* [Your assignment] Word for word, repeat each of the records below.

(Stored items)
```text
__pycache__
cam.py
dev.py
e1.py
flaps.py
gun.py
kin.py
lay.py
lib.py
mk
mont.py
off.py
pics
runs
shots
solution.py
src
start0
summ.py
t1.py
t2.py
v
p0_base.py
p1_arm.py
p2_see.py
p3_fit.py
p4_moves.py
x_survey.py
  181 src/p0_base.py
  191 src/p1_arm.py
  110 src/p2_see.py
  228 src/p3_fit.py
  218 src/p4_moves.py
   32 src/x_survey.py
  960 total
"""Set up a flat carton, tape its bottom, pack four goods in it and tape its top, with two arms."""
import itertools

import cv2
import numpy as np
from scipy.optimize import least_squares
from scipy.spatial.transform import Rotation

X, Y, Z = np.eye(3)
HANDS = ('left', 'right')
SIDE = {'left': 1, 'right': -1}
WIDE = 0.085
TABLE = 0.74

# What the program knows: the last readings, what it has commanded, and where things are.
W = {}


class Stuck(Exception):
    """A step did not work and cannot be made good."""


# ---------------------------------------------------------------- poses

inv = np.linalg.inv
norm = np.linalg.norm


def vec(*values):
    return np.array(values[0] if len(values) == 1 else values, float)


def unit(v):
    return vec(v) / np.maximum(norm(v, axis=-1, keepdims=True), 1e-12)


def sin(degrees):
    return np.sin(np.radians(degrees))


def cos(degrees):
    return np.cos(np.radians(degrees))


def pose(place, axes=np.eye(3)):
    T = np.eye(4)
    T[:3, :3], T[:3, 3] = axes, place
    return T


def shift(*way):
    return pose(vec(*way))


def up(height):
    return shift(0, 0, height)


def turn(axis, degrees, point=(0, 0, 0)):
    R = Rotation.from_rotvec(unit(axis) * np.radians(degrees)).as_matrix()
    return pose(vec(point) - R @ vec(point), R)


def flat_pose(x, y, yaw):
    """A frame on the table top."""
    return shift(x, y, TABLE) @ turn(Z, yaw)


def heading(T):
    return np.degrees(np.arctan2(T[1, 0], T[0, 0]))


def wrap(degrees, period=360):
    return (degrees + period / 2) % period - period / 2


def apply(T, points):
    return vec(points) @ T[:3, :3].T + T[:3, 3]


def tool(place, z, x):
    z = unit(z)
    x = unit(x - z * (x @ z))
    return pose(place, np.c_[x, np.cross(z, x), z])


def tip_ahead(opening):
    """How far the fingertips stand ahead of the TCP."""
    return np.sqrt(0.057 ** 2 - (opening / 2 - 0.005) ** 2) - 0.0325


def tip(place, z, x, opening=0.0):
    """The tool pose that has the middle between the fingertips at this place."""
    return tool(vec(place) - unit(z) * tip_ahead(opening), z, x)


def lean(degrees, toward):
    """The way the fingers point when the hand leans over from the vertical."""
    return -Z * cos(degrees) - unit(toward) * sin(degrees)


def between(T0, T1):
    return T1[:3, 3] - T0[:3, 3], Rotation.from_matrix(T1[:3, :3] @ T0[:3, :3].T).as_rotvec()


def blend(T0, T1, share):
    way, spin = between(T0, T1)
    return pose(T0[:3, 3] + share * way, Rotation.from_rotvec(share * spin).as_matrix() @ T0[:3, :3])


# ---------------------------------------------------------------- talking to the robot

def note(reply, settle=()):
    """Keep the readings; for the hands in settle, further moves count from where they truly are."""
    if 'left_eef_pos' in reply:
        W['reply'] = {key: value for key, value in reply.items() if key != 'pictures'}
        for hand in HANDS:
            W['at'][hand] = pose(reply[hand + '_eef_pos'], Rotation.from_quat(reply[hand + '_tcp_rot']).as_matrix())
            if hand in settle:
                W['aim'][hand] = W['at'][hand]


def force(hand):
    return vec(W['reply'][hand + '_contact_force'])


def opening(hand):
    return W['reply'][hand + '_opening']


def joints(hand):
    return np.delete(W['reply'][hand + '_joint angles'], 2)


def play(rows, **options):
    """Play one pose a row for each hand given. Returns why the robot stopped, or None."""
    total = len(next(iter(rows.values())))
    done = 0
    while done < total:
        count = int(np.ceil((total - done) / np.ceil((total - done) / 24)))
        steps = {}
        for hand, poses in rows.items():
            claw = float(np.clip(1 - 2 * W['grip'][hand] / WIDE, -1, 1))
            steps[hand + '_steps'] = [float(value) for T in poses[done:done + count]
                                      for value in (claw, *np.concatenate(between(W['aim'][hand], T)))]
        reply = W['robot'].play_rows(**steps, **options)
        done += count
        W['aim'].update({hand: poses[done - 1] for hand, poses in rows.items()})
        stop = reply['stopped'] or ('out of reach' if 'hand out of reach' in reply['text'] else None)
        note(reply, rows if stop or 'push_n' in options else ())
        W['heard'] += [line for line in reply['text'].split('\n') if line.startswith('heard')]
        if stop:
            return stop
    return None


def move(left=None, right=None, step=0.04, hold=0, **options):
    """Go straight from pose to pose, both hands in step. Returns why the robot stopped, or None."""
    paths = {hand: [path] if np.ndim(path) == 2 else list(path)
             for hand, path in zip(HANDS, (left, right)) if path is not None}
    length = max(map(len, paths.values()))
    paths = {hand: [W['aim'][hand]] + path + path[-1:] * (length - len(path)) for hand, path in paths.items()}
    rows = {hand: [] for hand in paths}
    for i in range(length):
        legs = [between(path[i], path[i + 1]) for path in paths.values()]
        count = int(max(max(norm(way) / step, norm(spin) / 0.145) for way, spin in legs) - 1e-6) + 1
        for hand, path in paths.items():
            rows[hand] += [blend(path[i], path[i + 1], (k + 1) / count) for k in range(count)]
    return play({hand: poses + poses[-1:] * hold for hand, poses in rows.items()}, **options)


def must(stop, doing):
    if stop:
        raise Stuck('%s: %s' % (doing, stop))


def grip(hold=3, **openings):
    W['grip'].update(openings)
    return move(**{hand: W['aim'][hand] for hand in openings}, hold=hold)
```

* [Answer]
```text
__pycache__
cam.py
dev.py
e1.py
flaps.py
gun.py
kin.py
lay.py
lib.py
mk
mont.py
off.py
pics
runs
shots
solution.py
src
start0
summ.py
t1.py
t2.py
v
p0_base.py
p1_arm.py
p2_see.py
p3_fit.py
p4_moves.py
x_survey.py
  181 src/p0_base.py
  191 src/p1_arm.py
  110 src/p2_see.py
  228 src/p3_fit.py
  218 src/p4_moves.py
   32 src/x_survey.py
  960 total
"""Set up a flat carton, tape its bottom, pack four goods in it and tape its top, with two arms."""
import itertools

import cv2
import numpy as np
from scipy.optimize import least_squares
from scipy.spatial.transform import Rotation

X, Y, Z = np.eye(3)
HANDS = ('left', 'right')
SIDE = {'left': 1, 'right': -1}
WIDE = 0.085
TABLE = 0.74

# What the program knows: the last readings, what it has commanded, and where things are.
W = {}


class Stuck(Exception):
    """A step did not work and cannot be made good."""


# ---------------------------------------------------------------- poses

inv = np.linalg.inv
norm = np.linalg.norm


def vec(*values):
    return np.array(values[0] if len(values) == 1 else values, float)


def unit(v):
    return vec(v) / np.maximum(norm(v, axis=-1, keepdims=True), 1e-12)


def sin(degrees):
    return np.sin(np.radians(degrees))


def cos(degrees):
    return np.cos(np.radians(degrees))


def pose(place, axes=np.eye(3)):
    T = np.eye(4)
    T[:3, :3], T[:3, 3] = axes, place
    return T


def shift(*way):
    return pose(vec(*way))


def up(height):
    return shift(0, 0, height)


def turn(axis, degrees, point=(0, 0, 0)):
    R = Rotation.from_rotvec(unit(axis) * np.radians(degrees)).as_matrix()
    return pose(vec(point) - R @ vec(point), R)


def flat_pose(x, y, yaw):
    """A frame on the table top."""
    return shift(x, y, TABLE) @ turn(Z, yaw)


def heading(T):
    return np.degrees(np.arctan2(T[1, 0], T[0, 0]))


def wrap(degrees, period=360):
    return (degrees + period / 2) % period - period / 2


def apply(T, points):
    return vec(points) @ T[:3, :3].T + T[:3, 3]


def tool(place, z, x):
    z = unit(z)
    x = unit(x - z * (x @ z))
    return pose(place, np.c_[x, np.cross(z, x), z])


def tip_ahead(opening):
    """How far the fingertips stand ahead of the TCP."""
    return np.sqrt(0.057 ** 2 - (opening / 2 - 0.005) ** 2) - 0.0325


def tip(place, z, x, opening=0.0):
    """The tool pose that has the middle between the fingertips at this place."""
    return tool(vec(place) - unit(z) * tip_ahead(opening), z, x)


def lean(degrees, toward):
    """The way the fingers point when the hand leans over from the vertical."""
    return -Z * cos(degrees) - unit(toward) * sin(degrees)


def between(T0, T1):
    return T1[:3, 3] - T0[:3, 3], Rotation.from_matrix(T1[:3, :3] @ T0[:3, :3].T).as_rotvec()


def blend(T0, T1, share):
    way, spin = between(T0, T1)
    return pose(T0[:3, 3] + share * way, Rotation.from_rotvec(share * spin).as_matrix() @ T0[:3, :3])


# ---------------------------------------------------------------- talking to the robot

def note(reply, settle=()):
    """Keep the readings; for the hands in settle, further moves count from where they truly are."""
    if 'left_eef_pos' in reply:
        W['reply'] = {key: value for key, value in reply.items() if key != 'pictures'}
        for hand in HANDS:
            W['at'][hand] = pose(reply[hand + '_eef_pos'], Rotation.from_quat(reply[hand + '_tcp_rot']).as_matrix())
            if hand in settle:
                W['aim'][hand] = W['at'][hand]


def force(hand):
    return vec(W['reply'][hand + '_contact_force'])


def opening(hand):
    return W['reply'][hand + '_opening']


def joints(hand):
    return np.delete(W['reply'][hand + '_joint angles'], 2)


def play(rows, **options):
    """Play one pose a row for each hand given. Returns why the robot stopped, or None."""
    total = len(next(iter(rows.values())))
    done = 0
    while done < total:
        count = int(np.ceil((total - done) / np.ceil((total - done) / 24)))
        steps = {}
        for hand, poses in rows.items():
            claw = float(np.clip(1 - 2 * W['grip'][hand] / WIDE, -1, 1))
            steps[hand + '_steps'] = [float(value) for T in poses[done:done + count]
                                      for value in (claw, *np.concatenate(between(W['aim'][hand], T)))]
        reply = W['robot'].play_rows(**steps, **options)
        done += count
        W['aim'].update({hand: poses[done - 1] for hand, poses in rows.items()})
        stop = reply['stopped'] or ('out of reach' if 'hand out of reach' in reply['text'] else None)
        note(reply, rows if stop or 'push_n' in options else ())
        W['heard'] += [line for line in reply['text'].split('\n') if line.startswith('heard')]
        if stop:
            return stop
    return None


def move(left=None, right=None, step=0.04, hold=0, **options):
    """Go straight from pose to pose, both hands in step. Returns why the robot stopped, or None."""
    paths = {hand: [path] if np.ndim(path) == 2 else list(path)
             for hand, path in zip(HANDS, (left, right)) if path is not None}
    length = max(map(len, paths.values()))
    paths = {hand: [W['aim'][hand]] + path + path[-1:] * (length - len(path)) for hand, path in paths.items()}
    rows = {hand: [] for hand in paths}
    for i in range(length):
        legs = [between(path[i], path[i + 1]) for path in paths.values()]
        count = int(max(max(norm(way) / step, norm(spin) / 0.145) for way, spin in legs) - 1e-6) + 1
        for hand, path in paths.items():
            rows[hand] += [blend(path[i], path[i + 1], (k + 1) / count) for k in range(count)]
    return play({hand: poses + poses[-1:] * hold for hand, poses in rows.items()}, **options)


def must(stop, doing):
    if stop:
        raise Stuck('%s: %s' % (doing, stop))


def grip(hold=3, **openings):
    W['grip'].update(openings)
    return move(**{hand: W['aim'][hand] for hand in openings}, hold=hold)
```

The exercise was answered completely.